Hay una característica común para todos los productos icónicos de Coca-Cola: el color que los representa. Así como la bebida original está fuertemente relacionada con el rojo y Fanta apuesta por el naranja, Sprite se reconoce con el verde.

Desde su creación en 1961, ha mantenido su color. El verde es clásico y moderno, fresco y limpio a la vez. Nunca es agresivo ni aburrido, simplemente se ve refrescante, tal como Sprite.

El que esta marca se haya merecido un sitio entre las más reconocidas del planeta puede atribuirse en buena medida a la inconfundible personalidad que le da su botella verde. Su forma y sus inseparables hoyuelos la convierten en uno de los envases más llamativos y singulares del mercado. No en vano cuenta con miles de miles de fans en todo el mundo y continúa representando lo que los gurús del diseño llaman Brand Equity (capital de marca).

Esta tonalidad también implica calidez. El Pantone Color Institute eligió el verde (más específicamente el Esmeralda 17-5641) como el color del año en 2013. “Es el tono más abundante en la naturaleza. El ojo humano ve más verde que cualquier otro color en la paleta cromática”, señala Leatrice Eiseman, directora ejecutiva de este organismo.

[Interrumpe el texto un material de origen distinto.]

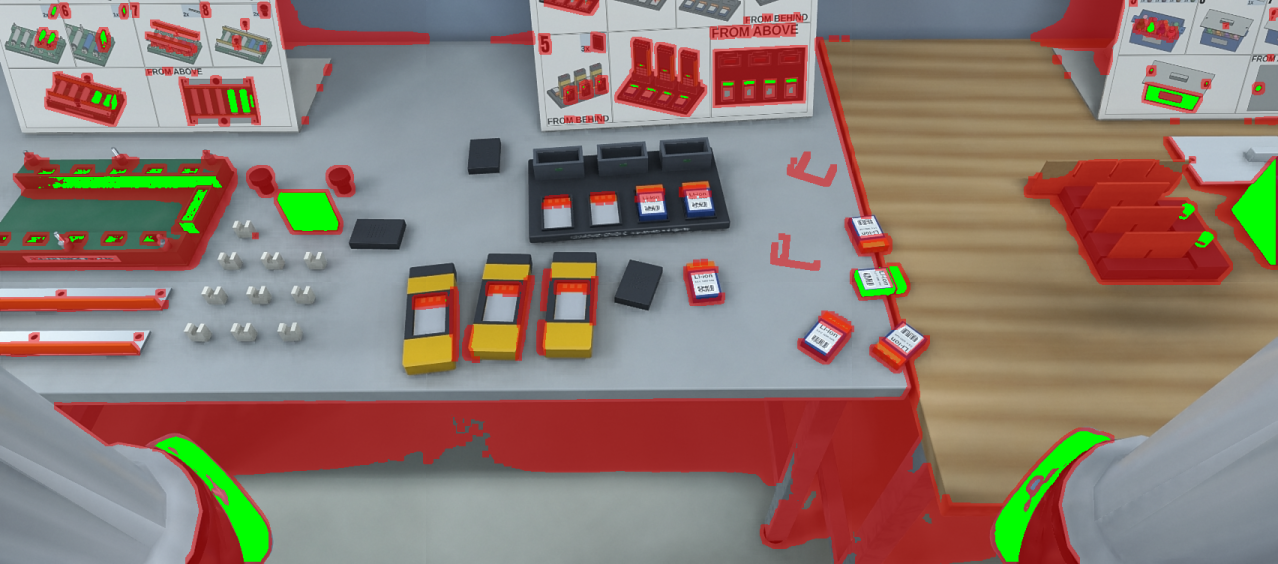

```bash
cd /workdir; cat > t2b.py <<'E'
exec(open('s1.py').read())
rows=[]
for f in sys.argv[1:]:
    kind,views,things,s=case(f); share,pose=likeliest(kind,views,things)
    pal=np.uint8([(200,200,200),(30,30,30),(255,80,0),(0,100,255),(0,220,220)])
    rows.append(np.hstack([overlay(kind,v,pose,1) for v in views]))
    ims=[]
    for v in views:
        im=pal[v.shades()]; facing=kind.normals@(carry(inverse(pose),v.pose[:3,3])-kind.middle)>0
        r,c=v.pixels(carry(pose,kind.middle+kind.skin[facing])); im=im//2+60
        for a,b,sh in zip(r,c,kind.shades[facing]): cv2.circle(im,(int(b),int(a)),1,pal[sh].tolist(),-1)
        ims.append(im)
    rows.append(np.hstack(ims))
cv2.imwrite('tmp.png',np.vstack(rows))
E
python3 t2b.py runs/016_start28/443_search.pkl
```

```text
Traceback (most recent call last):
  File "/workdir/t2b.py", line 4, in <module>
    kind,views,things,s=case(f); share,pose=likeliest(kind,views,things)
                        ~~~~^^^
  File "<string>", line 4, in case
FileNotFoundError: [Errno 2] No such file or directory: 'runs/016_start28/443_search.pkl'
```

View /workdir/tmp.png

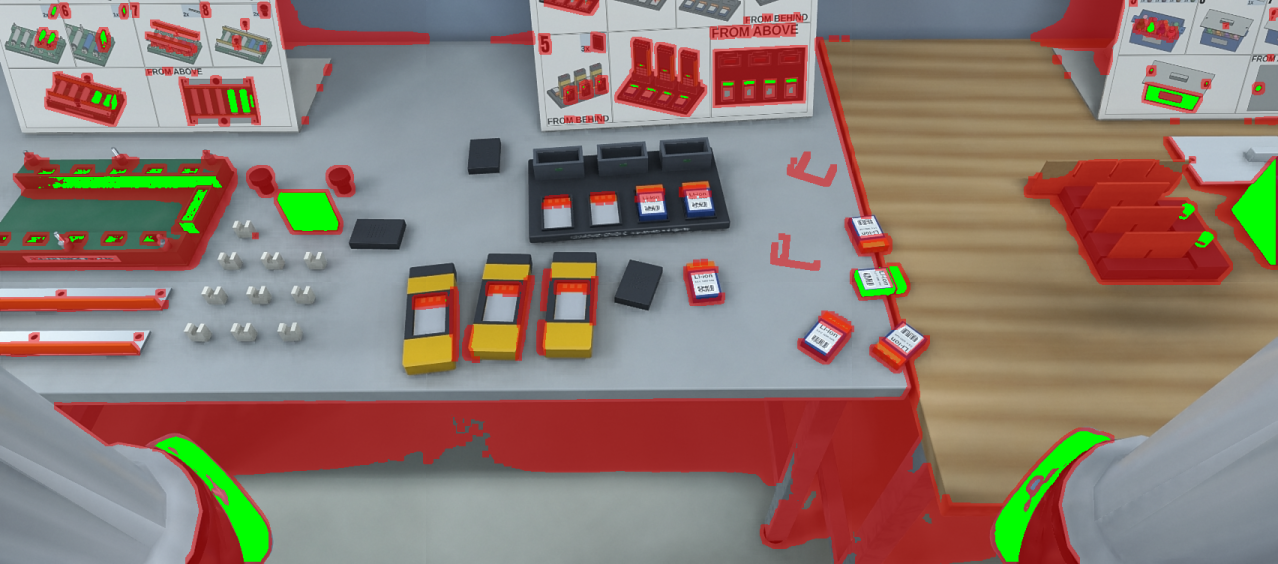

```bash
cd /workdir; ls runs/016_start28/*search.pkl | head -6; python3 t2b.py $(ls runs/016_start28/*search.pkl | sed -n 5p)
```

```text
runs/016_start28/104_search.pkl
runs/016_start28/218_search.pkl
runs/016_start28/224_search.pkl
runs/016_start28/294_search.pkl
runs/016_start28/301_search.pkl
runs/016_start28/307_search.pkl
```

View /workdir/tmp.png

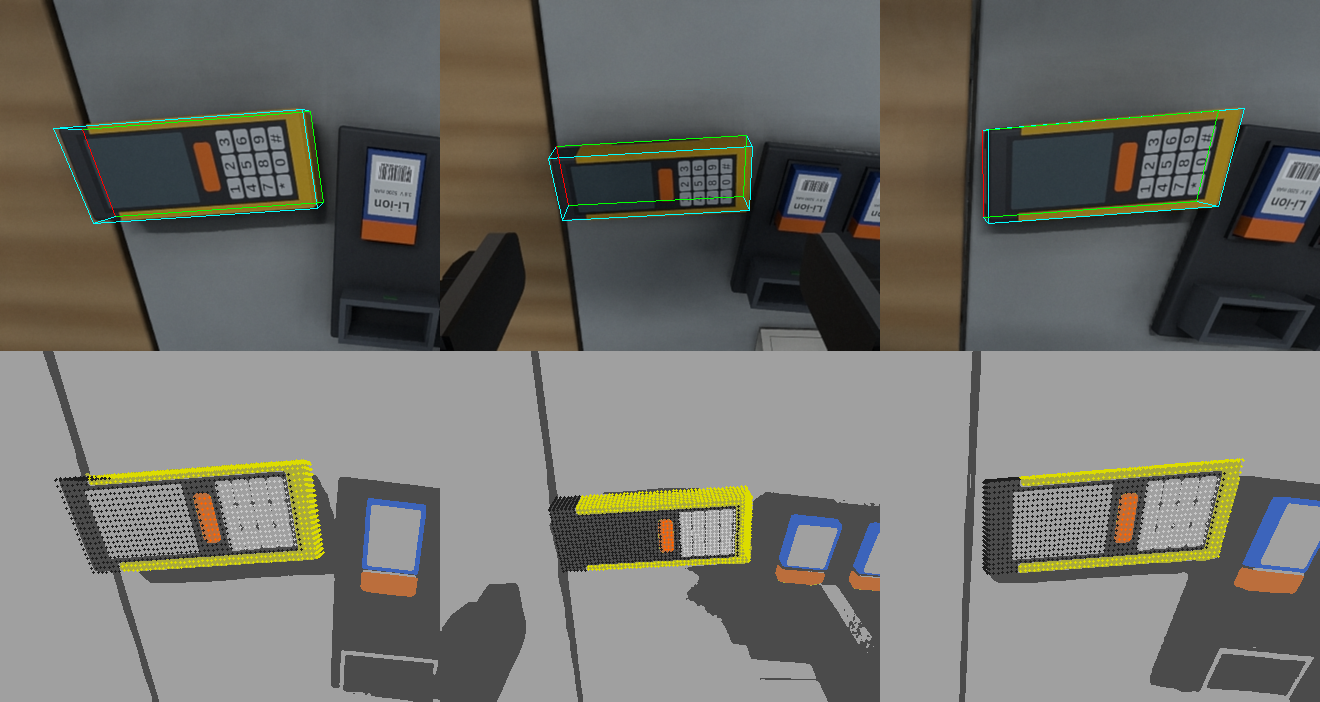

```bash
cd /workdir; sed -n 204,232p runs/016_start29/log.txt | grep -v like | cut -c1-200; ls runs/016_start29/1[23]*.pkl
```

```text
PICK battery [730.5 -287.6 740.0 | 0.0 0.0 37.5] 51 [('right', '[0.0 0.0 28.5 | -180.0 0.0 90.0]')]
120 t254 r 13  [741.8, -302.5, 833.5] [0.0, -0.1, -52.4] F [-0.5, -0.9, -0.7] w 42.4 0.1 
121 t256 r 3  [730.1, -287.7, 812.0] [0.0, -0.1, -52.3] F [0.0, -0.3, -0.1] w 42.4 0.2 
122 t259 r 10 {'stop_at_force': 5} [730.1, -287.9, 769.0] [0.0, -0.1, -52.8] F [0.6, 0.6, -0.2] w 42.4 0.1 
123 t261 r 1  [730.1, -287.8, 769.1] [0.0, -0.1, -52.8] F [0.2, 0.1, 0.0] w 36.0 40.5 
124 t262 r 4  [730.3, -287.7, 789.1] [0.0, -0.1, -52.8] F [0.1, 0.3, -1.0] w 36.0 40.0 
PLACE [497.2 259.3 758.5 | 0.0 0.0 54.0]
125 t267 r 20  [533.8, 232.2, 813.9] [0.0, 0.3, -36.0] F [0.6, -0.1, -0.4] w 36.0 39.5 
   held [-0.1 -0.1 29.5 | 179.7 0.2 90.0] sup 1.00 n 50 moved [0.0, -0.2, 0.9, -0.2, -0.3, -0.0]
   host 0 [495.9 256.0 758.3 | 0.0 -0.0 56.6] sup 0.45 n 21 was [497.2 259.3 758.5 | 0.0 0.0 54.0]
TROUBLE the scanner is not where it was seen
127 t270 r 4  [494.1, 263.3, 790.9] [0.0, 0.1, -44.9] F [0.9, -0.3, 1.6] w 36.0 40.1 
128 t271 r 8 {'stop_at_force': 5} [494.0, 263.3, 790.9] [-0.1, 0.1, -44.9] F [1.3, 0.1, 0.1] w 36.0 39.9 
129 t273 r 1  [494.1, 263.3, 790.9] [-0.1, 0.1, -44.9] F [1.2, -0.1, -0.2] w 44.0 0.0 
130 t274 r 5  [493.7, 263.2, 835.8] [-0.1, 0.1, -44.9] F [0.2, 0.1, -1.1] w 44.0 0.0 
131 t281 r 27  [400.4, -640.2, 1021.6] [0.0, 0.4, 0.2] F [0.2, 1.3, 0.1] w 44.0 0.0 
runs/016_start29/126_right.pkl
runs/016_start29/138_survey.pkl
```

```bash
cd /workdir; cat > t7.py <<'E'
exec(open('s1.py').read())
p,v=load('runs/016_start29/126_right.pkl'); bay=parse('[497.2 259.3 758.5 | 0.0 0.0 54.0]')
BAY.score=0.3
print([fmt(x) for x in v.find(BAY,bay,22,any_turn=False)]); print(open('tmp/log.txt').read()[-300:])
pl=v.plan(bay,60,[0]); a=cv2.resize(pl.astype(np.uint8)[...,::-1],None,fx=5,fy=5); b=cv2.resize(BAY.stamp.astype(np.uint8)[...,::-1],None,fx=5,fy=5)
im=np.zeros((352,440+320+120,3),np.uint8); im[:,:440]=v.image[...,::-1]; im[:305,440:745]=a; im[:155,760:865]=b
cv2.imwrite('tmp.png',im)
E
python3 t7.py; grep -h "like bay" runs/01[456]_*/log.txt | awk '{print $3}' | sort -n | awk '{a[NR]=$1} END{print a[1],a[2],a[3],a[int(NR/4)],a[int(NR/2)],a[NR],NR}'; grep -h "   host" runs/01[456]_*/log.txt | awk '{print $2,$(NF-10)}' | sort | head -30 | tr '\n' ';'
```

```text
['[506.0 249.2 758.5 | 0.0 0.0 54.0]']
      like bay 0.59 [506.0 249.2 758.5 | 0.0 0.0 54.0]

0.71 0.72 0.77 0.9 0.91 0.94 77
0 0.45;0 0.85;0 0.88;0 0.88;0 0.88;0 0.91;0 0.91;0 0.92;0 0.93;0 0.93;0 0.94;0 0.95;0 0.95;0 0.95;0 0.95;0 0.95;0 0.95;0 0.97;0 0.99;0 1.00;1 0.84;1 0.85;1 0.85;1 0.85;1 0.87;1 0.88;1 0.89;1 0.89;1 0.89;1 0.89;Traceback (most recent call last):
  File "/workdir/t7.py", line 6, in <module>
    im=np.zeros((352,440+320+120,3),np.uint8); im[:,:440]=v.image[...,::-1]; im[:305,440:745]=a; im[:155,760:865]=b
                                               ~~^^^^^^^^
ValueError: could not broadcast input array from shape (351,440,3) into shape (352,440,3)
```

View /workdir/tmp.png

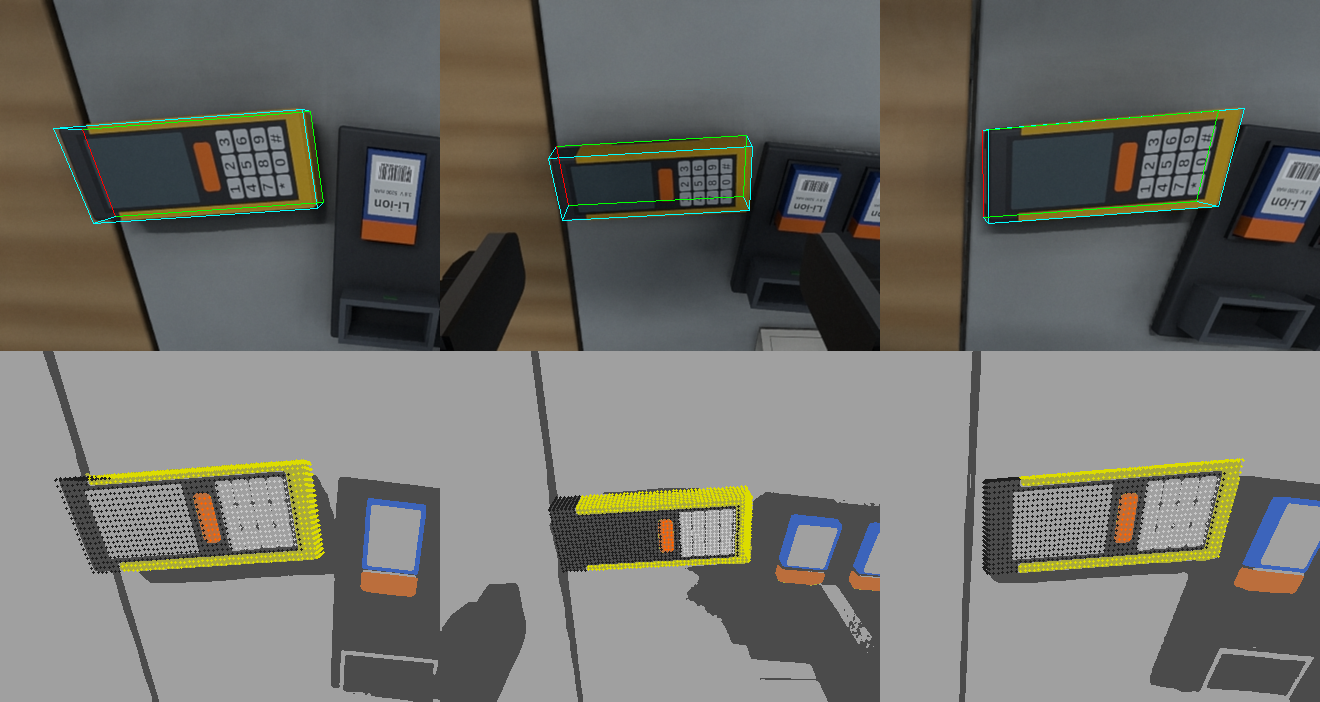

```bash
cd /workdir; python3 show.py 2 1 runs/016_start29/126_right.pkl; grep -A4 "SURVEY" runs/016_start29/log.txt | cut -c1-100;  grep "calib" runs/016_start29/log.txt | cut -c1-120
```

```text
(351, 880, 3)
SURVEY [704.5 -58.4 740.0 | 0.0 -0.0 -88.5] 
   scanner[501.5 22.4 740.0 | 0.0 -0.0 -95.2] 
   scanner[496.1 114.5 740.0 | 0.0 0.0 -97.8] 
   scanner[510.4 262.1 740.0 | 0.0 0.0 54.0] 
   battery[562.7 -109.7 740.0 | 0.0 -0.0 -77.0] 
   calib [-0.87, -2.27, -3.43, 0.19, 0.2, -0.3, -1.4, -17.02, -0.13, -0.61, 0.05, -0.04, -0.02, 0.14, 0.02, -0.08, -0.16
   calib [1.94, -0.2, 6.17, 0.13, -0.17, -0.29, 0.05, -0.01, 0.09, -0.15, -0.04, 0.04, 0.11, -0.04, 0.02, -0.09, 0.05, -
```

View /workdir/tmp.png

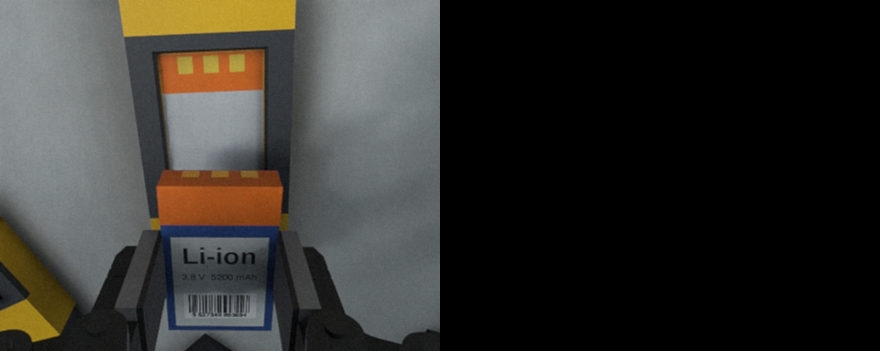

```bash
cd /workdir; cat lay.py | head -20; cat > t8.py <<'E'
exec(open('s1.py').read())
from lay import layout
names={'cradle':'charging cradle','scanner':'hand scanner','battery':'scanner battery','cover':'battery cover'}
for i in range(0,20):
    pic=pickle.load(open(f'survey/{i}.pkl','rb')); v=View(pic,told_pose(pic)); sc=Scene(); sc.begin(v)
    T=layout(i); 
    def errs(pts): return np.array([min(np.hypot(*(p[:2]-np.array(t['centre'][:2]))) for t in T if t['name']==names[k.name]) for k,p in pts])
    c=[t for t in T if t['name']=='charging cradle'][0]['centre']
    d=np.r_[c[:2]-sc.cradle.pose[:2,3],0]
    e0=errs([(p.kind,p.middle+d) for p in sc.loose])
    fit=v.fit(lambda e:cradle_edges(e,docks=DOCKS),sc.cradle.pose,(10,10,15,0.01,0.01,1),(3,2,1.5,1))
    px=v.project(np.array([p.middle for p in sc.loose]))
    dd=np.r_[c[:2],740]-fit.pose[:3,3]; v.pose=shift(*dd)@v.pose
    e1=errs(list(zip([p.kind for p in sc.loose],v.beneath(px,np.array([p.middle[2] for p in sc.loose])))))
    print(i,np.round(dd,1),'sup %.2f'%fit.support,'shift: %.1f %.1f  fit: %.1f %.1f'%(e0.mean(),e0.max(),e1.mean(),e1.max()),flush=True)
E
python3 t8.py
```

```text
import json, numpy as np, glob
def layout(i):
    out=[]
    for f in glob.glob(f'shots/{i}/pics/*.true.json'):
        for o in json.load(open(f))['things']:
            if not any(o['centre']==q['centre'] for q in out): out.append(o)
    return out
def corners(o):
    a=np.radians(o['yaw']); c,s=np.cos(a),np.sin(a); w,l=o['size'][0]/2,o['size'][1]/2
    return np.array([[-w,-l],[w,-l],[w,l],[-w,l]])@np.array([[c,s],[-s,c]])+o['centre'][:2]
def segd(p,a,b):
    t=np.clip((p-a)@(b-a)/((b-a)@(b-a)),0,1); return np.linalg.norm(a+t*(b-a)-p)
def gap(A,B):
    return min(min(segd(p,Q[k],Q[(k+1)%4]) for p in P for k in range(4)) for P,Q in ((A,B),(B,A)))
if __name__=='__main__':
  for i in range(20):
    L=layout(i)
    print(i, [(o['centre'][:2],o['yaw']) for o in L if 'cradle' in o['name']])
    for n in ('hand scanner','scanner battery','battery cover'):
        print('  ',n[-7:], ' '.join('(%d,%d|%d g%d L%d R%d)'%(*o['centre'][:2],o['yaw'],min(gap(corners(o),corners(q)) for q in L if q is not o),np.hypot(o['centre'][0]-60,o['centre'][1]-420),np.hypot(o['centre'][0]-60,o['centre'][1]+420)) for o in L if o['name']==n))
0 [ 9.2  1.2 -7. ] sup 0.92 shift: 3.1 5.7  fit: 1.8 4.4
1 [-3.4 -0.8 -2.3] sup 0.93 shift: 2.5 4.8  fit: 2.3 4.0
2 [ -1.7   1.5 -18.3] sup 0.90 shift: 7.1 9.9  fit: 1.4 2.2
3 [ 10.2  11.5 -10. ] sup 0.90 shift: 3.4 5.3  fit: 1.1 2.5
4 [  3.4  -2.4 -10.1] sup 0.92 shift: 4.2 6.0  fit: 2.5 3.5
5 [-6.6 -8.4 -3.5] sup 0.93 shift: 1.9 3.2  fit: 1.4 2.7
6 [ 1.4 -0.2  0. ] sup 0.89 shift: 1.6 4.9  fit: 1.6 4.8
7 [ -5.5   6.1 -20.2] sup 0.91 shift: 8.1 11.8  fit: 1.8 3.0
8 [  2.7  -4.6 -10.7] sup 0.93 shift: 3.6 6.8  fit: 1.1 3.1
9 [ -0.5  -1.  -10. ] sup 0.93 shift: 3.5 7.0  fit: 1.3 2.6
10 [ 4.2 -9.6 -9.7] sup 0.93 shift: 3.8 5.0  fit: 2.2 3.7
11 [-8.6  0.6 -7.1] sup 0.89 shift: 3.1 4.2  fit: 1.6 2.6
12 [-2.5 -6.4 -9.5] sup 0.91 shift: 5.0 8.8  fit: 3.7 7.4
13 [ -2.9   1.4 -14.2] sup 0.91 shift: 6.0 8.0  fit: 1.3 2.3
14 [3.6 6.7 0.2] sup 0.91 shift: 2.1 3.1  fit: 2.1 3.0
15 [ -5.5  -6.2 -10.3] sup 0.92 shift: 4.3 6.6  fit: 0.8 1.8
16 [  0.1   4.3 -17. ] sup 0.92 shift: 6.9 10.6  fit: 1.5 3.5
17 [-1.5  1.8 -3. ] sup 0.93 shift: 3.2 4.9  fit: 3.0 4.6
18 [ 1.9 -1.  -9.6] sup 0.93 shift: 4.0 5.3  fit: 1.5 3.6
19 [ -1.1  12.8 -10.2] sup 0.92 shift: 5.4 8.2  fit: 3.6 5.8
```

En la década del 60, ingenieros y diseñadores de The Coca-Cola Company realizaron una importante investigación antes de dar con los estándares de diseño de Sprite, a partir de los cuales se definió cómo serían los envases y la imagen de marca. Luego vendrían las etiquetas, los embalajes de cartón y la publicidad. Se barajaron decenas de diseños para la popular botella verde, que fue creada bajo los mismos estándares de calidad utilizados para elaborar la icónica botella Contour de Coca-Cola.

En 1967, mientras Sprite ganaba terreno en el mercado y llegaba al 85% de la población de Estados Unidos y a otros 38 países, se contrató a una agencia de Nueva York para su diseño y relanzamiento. ¿El objetivo?: comunicar la frescura de la bebida y ayudarle a sobresalir entre las demás.

El nuevo envase desembarcó en el mercado al año siguiente. La revista The Coca-Cola Bottler lo describió como “el resultado de contrastar diferentes tonos de verde” y predijo que la nueva apariencia “sacaría a Sprite de entre la multitud como nunca antes había ocurrido”. Y no se equivocó.